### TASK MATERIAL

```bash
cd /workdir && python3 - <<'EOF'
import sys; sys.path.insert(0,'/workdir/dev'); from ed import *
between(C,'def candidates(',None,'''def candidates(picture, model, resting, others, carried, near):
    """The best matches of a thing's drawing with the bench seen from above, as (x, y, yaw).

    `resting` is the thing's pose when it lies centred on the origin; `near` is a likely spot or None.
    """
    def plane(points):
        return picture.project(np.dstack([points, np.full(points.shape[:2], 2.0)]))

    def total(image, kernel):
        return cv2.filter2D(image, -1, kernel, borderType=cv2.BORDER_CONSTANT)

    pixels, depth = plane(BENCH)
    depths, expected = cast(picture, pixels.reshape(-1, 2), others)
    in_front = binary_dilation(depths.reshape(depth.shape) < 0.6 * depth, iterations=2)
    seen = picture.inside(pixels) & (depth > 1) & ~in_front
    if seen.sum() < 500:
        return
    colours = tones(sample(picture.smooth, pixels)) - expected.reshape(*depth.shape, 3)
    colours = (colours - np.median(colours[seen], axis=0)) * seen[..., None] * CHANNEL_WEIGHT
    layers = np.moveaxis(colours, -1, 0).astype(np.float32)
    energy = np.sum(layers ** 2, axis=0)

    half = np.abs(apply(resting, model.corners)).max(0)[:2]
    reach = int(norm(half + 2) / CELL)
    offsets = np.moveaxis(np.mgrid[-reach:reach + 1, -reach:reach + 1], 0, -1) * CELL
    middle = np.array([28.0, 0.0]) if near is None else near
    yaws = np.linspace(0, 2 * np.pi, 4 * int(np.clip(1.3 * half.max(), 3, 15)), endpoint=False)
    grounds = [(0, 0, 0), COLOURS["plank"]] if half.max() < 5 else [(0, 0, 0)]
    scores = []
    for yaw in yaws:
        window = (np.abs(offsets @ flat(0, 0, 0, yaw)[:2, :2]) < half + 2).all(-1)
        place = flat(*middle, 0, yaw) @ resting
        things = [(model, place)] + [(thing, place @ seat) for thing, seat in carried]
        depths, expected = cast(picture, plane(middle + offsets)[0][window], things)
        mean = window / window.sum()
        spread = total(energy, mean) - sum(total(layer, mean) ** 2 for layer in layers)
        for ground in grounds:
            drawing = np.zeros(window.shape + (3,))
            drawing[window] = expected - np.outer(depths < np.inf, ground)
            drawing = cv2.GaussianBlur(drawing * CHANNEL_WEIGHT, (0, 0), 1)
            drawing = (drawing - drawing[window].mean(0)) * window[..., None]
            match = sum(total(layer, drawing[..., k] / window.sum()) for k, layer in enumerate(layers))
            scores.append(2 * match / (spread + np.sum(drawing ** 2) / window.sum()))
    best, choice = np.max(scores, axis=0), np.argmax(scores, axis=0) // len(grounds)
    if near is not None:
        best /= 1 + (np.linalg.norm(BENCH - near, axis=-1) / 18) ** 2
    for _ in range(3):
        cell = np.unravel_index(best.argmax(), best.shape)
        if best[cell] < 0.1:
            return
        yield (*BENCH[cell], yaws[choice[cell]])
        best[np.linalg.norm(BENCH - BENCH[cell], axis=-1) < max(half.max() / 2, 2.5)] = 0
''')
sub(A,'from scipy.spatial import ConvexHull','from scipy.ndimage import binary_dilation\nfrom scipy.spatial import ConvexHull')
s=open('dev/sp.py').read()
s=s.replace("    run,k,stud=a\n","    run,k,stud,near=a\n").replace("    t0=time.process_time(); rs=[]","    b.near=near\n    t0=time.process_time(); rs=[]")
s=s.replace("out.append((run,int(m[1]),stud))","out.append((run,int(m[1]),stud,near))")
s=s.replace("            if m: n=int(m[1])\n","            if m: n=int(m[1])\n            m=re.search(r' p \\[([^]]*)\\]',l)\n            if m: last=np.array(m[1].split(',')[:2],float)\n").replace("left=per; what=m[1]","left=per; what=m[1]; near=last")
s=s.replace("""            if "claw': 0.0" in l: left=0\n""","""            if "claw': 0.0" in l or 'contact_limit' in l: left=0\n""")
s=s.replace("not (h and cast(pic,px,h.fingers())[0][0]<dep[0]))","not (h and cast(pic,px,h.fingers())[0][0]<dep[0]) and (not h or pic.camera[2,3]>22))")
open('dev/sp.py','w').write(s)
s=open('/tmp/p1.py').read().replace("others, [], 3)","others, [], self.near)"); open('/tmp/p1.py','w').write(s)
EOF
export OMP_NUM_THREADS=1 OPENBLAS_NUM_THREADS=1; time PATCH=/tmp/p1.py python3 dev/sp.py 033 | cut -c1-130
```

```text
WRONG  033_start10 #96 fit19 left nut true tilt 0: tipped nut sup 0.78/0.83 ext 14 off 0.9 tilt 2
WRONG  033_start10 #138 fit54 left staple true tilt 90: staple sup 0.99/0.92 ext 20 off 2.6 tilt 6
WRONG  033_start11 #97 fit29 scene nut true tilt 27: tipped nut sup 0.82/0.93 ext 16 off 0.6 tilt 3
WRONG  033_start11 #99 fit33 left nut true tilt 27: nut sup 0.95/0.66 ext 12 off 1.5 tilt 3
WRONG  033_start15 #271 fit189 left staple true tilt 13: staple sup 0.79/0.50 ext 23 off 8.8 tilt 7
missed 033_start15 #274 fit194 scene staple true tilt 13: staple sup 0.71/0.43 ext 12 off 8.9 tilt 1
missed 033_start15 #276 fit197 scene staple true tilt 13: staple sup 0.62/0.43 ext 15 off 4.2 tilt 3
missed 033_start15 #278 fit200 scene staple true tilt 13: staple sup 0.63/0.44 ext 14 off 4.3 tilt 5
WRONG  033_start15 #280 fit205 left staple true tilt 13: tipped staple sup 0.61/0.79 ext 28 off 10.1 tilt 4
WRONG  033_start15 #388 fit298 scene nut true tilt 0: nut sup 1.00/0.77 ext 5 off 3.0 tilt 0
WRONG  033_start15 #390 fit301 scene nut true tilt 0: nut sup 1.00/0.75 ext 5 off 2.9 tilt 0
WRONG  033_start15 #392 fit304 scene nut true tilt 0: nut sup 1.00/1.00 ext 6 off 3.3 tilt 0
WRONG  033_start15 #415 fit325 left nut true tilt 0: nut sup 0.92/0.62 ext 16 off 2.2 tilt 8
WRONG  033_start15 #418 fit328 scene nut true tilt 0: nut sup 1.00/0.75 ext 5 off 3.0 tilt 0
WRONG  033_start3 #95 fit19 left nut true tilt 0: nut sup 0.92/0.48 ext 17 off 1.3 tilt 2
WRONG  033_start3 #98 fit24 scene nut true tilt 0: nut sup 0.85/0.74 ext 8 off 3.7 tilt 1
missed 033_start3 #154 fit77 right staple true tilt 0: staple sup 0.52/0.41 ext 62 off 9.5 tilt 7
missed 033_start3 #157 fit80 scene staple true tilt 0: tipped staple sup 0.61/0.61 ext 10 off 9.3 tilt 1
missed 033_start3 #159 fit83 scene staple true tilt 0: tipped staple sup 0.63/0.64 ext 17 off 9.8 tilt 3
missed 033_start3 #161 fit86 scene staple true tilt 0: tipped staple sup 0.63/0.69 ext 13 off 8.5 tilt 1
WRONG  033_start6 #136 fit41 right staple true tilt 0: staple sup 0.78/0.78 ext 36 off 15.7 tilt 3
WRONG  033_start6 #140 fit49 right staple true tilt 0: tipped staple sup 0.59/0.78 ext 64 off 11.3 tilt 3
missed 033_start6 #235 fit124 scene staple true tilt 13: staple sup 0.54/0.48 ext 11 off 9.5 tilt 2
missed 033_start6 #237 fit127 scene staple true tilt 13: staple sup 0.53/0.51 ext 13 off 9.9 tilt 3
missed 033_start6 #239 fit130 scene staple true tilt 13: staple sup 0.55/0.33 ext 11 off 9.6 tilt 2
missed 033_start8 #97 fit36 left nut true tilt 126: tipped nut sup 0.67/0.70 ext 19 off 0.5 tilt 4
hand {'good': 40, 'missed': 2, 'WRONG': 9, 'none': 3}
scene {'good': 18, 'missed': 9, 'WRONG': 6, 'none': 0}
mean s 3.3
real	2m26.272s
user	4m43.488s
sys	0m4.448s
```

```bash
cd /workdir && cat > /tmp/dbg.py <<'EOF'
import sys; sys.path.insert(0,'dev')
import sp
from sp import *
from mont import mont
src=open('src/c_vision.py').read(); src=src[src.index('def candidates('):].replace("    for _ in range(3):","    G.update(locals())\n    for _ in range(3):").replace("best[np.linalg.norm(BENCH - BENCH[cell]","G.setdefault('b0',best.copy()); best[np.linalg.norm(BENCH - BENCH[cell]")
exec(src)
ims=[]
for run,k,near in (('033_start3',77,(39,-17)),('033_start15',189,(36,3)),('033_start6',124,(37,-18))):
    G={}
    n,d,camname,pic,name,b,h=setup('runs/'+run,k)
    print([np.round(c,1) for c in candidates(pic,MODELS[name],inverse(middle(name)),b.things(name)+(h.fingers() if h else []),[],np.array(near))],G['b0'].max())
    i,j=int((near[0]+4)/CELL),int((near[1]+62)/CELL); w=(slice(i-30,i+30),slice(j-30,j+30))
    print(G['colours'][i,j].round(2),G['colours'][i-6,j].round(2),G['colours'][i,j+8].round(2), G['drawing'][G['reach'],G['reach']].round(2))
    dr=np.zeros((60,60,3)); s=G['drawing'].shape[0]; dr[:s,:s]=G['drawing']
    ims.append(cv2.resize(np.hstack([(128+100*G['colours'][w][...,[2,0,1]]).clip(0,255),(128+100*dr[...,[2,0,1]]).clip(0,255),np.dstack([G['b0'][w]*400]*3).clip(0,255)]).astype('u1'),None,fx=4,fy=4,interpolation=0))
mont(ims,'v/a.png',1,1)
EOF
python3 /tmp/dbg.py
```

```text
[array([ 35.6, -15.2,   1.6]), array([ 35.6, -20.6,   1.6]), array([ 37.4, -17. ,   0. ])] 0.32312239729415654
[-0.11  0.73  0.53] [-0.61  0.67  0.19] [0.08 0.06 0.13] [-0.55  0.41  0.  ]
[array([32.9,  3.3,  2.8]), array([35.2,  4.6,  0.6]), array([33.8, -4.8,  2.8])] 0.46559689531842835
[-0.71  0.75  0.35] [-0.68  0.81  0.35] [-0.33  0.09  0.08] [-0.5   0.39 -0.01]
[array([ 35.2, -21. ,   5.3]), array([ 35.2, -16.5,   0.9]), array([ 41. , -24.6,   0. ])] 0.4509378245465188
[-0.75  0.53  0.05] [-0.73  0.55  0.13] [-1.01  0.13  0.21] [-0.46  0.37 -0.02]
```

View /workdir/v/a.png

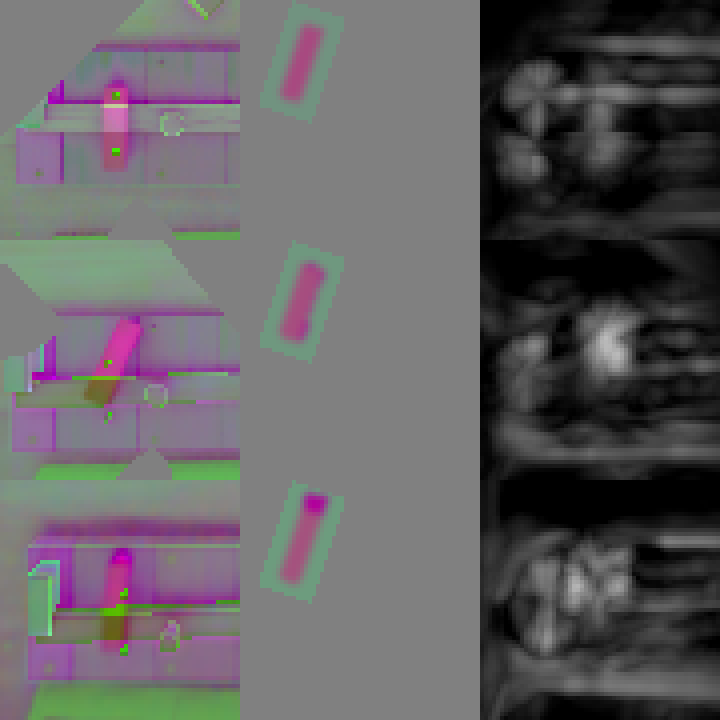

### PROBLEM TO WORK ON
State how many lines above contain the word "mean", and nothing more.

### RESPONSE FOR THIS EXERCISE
4